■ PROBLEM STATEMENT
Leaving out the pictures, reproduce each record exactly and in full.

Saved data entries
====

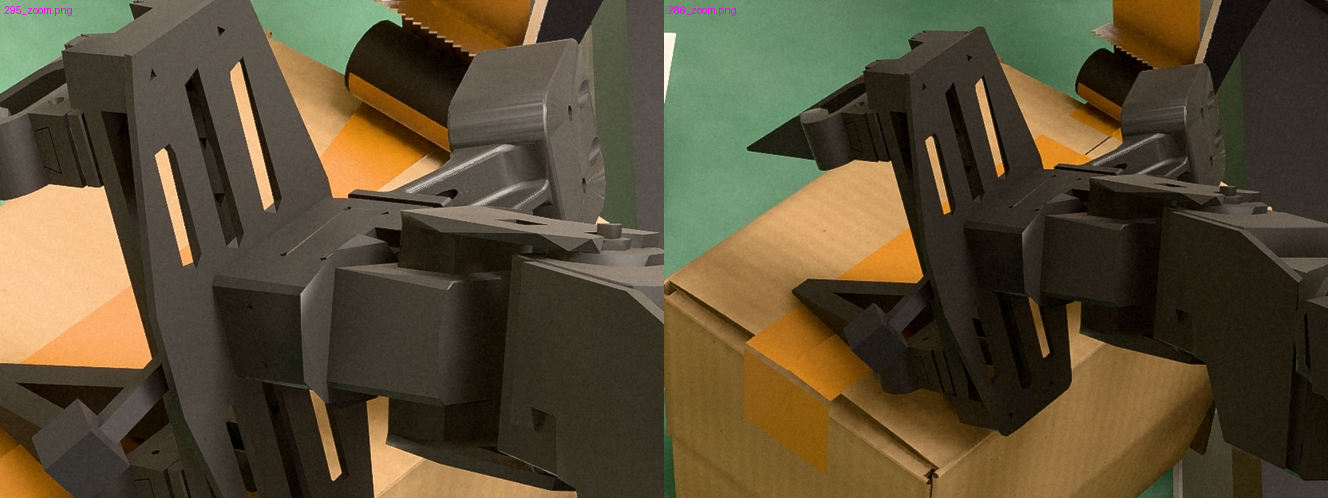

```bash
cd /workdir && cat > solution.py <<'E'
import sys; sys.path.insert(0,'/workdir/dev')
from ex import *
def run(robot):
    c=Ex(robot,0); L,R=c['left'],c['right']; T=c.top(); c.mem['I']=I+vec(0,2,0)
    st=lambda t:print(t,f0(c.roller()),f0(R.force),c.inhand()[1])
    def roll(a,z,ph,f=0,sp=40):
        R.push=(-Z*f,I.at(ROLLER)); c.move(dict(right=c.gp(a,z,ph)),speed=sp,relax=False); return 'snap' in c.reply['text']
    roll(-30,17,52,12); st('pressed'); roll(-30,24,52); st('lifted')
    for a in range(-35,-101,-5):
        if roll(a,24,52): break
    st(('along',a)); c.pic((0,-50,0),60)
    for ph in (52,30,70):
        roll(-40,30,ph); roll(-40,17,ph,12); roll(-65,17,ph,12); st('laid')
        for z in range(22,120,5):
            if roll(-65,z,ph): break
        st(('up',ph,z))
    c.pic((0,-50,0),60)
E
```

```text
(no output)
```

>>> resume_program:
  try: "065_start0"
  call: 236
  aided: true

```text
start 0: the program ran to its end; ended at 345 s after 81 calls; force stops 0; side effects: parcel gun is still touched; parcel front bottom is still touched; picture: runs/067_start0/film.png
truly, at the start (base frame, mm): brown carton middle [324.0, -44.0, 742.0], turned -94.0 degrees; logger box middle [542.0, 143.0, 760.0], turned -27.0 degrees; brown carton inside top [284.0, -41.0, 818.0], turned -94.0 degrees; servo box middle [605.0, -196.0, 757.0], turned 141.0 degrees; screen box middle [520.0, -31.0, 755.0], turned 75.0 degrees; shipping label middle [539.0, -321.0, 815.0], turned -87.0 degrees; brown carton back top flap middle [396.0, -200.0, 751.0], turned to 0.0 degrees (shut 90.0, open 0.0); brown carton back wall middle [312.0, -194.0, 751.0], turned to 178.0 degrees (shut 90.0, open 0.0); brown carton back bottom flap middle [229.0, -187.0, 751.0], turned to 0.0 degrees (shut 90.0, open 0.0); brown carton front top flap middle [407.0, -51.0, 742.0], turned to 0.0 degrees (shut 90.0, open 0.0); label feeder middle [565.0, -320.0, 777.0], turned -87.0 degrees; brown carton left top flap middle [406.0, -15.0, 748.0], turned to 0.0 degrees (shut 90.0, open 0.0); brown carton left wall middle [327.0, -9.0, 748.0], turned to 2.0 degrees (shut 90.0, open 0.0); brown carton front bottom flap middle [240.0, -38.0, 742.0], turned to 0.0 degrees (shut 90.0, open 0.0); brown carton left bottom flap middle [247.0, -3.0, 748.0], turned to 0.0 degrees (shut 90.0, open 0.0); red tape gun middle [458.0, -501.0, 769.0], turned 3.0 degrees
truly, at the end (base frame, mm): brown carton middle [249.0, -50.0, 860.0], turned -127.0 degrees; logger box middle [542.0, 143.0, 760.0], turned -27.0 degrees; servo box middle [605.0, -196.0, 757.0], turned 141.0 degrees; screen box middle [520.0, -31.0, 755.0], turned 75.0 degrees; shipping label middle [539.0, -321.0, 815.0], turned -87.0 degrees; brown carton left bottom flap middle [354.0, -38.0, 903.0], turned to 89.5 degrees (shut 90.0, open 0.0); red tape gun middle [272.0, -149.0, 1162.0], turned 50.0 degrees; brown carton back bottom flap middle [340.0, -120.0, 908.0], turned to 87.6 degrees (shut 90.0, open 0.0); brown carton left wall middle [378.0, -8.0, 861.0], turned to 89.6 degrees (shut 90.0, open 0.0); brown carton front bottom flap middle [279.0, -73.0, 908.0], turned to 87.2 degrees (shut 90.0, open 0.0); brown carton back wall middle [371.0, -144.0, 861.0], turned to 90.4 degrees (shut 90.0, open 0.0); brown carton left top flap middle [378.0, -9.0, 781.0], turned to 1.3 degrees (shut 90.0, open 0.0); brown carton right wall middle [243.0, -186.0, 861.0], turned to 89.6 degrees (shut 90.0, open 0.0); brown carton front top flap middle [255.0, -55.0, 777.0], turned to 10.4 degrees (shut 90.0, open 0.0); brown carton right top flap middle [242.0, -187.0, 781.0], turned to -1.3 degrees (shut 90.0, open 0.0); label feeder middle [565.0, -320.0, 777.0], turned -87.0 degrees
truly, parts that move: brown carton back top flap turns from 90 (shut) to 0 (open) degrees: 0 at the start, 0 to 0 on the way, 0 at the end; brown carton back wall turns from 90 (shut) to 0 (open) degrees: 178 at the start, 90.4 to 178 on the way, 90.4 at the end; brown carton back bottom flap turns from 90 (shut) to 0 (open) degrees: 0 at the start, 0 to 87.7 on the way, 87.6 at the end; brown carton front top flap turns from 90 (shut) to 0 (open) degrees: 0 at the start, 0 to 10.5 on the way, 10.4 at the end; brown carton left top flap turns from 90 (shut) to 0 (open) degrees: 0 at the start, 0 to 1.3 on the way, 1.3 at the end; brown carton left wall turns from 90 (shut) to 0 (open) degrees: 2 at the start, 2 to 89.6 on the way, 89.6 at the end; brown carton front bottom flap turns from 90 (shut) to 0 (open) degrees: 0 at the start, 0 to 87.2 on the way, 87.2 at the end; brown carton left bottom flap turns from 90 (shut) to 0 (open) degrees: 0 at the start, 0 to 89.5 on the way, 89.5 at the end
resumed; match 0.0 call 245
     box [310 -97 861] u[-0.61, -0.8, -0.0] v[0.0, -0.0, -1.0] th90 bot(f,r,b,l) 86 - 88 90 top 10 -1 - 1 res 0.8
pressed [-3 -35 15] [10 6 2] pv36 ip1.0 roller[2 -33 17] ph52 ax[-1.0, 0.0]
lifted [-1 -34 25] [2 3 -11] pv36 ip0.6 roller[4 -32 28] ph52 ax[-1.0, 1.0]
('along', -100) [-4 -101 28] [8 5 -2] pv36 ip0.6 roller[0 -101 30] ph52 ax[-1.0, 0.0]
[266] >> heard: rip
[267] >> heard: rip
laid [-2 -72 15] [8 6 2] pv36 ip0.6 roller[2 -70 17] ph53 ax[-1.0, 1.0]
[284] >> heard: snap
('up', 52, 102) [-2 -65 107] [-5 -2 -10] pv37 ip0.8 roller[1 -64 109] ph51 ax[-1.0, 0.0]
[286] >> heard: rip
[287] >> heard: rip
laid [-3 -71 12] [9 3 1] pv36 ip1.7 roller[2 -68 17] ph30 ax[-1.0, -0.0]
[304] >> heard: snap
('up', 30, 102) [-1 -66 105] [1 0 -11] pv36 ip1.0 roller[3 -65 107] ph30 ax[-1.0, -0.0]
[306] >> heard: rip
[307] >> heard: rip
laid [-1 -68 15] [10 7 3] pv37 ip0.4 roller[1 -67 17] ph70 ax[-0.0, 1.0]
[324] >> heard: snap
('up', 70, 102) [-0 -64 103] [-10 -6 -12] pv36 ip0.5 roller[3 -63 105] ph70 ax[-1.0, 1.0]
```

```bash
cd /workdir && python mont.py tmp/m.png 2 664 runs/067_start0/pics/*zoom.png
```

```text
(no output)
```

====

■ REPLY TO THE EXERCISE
```bash
cd /workdir && cat > solution.py <<'E'
import sys; sys.path.insert(0,'/workdir/dev')
from ex import *
def run(robot):
    c=Ex(robot,0); L,R=c['left'],c['right']; T=c.top(); c.mem['I']=I+vec(0,2,0)
    st=lambda t:print(t,f0(c.roller()),f0(R.force),c.inhand()[1])
    def roll(a,z,ph,f=0,sp=40):
        R.push=(-Z*f,I.at(ROLLER)); c.move(dict(right=c.gp(a,z,ph)),speed=sp,relax=False); return 'snap' in c.reply['text']
    roll(-30,17,52,12); st('pressed'); roll(-30,24,52); st('lifted')
    for a in range(-35,-101,-5):
        if roll(a,24,52): break
    st(('along',a)); c.pic((0,-50,0),60)
    for ph in (52,30,70):
        roll(-40,30,ph); roll(-40,17,ph,12); roll(-65,17,ph,12); st('laid')
        for z in range(22,120,5):
            if roll(-65,z,ph): break
        st(('up',ph,z))
    c.pic((0,-50,0),60)
E
```

```text
(no output)
```

>>> resume_program:
  try: "065_start0"
  call: 236
  aided: true

```text
start 0: the program ran to its end; ended at 345 s after 81 calls; force stops 0; side effects: parcel gun is still touched; parcel front bottom is still touched; picture: runs/067_start0/film.png
truly, at the start (base frame, mm): brown carton middle [324.0, -44.0, 742.0], turned -94.0 degrees; logger box middle [542.0, 143.0, 760.0], turned -27.0 degrees; brown carton inside top [284.0, -41.0, 818.0], turned -94.0 degrees; servo box middle [605.0, -196.0, 757.0], turned 141.0 degrees; screen box middle [520.0, -31.0, 755.0], turned 75.0 degrees; shipping label middle [539.0, -321.0, 815.0], turned -87.0 degrees; brown carton back top flap middle [396.0, -200.0, 751.0], turned to 0.0 degrees (shut 90.0, open 0.0); brown carton back wall middle [312.0, -194.0, 751.0], turned to 178.0 degrees (shut 90.0, open 0.0); brown carton back bottom flap middle [229.0, -187.0, 751.0], turned to 0.0 degrees (shut 90.0, open 0.0); brown carton front top flap middle [407.0, -51.0, 742.0], turned to 0.0 degrees (shut 90.0, open 0.0); label feeder middle [565.0, -320.0, 777.0], turned -87.0 degrees; brown carton left top flap middle [406.0, -15.0, 748.0], turned to 0.0 degrees (shut 90.0, open 0.0); brown carton left wall middle [327.0, -9.0, 748.0], turned to 2.0 degrees (shut 90.0, open 0.0); brown carton front bottom flap middle [240.0, -38.0, 742.0], turned to 0.0 degrees (shut 90.0, open 0.0); brown carton left bottom flap middle [247.0, -3.0, 748.0], turned to 0.0 degrees (shut 90.0, open 0.0); red tape gun middle [458.0, -501.0, 769.0], turned 3.0 degrees
truly, at the end (base frame, mm): brown carton middle [249.0, -50.0, 860.0], turned -127.0 degrees; logger box middle [542.0, 143.0, 760.0], turned -27.0 degrees; servo box middle [605.0, -196.0, 757.0], turned 141.0 degrees; screen box middle [520.0, -31.0, 755.0], turned 75.0 degrees; shipping label middle [539.0, -321.0, 815.0], turned -87.0 degrees; brown carton left bottom flap middle [354.0, -38.0, 903.0], turned to 89.5 degrees (shut 90.0, open 0.0); red tape gun middle [272.0, -149.0, 1162.0], turned 50.0 degrees; brown carton back bottom flap middle [340.0, -120.0, 908.0], turned to 87.6 degrees (shut 90.0, open 0.0); brown carton left wall middle [378.0, -8.0, 861.0], turned to 89.6 degrees (shut 90.0, open 0.0); brown carton front bottom flap middle [279.0, -73.0, 908.0], turned to 87.2 degrees (shut 90.0, open 0.0); brown carton back wall middle [371.0, -144.0, 861.0], turned to 90.4 degrees (shut 90.0, open 0.0); brown carton left top flap middle [378.0, -9.0, 781.0], turned to 1.3 degrees (shut 90.0, open 0.0); brown carton right wall middle [243.0, -186.0, 861.0], turned to 89.6 degrees (shut 90.0, open 0.0); brown carton front top flap middle [255.0, -55.0, 777.0], turned to 10.4 degrees (shut 90.0, open 0.0); brown carton right top flap middle [242.0, -187.0, 781.0], turned to -1.3 degrees (shut 90.0, open 0.0); label feeder middle [565.0, -320.0, 777.0], turned -87.0 degrees
truly, parts that move: brown carton back top flap turns from 90 (shut) to 0 (open) degrees: 0 at the start, 0 to 0 on the way, 0 at the end; brown carton back wall turns from 90 (shut) to 0 (open) degrees: 178 at the start, 90.4 to 178 on the way, 90.4 at the end; brown carton back bottom flap turns from 90 (shut) to 0 (open) degrees: 0 at the start, 0 to 87.7 on the way, 87.6 at the end; brown carton front top flap turns from 90 (shut) to 0 (open) degrees: 0 at the start, 0 to 10.5 on the way, 10.4 at the end; brown carton left top flap turns from 90 (shut) to 0 (open) degrees: 0 at the start, 0 to 1.3 on the way, 1.3 at the end; brown carton left wall turns from 90 (shut) to 0 (open) degrees: 2 at the start, 2 to 89.6 on the way, 89.6 at the end; brown carton front bottom flap turns from 90 (shut) to 0 (open) degrees: 0 at the start, 0 to 87.2 on the way, 87.2 at the end; brown carton left bottom flap turns from 90 (shut) to 0 (open) degrees: 0 at the start, 0 to 89.5 on the way, 89.5 at the end
resumed; match 0.0 call 245
     box [310 -97 861] u[-0.61, -0.8, -0.0] v[0.0, -0.0, -1.0] th90 bot(f,r,b,l) 86 - 88 90 top 10 -1 - 1 res 0.8
pressed [-3 -35 15] [10 6 2] pv36 ip1.0 roller[2 -33 17] ph52 ax[-1.0, 0.0]
lifted [-1 -34 25] [2 3 -11] pv36 ip0.6 roller[4 -32 28] ph52 ax[-1.0, 1.0]
('along', -100) [-4 -101 28] [8 5 -2] pv36 ip0.6 roller[0 -101 30] ph52 ax[-1.0, 0.0]
[266] >> heard: rip
[267] >> heard: rip
laid [-2 -72 15] [8 6 2] pv36 ip0.6 roller[2 -70 17] ph53 ax[-1.0, 1.0]
[284] >> heard: snap
('up', 52, 102) [-2 -65 107] [-5 -2 -10] pv37 ip0.8 roller[1 -64 109] ph51 ax[-1.0, 0.0]
[286] >> heard: rip
[287] >> heard: rip
laid [-3 -71 12] [9 3 1] pv36 ip1.7 roller[2 -68 17] ph30 ax[-1.0, -0.0]
[304] >> heard: snap
('up', 30, 102) [-1 -66 105] [1 0 -11] pv36 ip1.0 roller[3 -65 107] ph30 ax[-1.0, -0.0]
[306] >> heard: rip
[307] >> heard: rip
laid [-1 -68 15] [10 7 3] pv37 ip0.4 roller[1 -67 17] ph70 ax[-0.0, 1.0]
[324] >> heard: snap
('up', 70, 102) [-0 -64 103] [-10 -6 -12] pv36 ip0.5 roller[3 -63 105] ph70 ax[-1.0, 1.0]
```

```bash
cd /workdir && python mont.py tmp/m.png 2 664 runs/067_start0/pics/*zoom.png
```

```text
(no output)
```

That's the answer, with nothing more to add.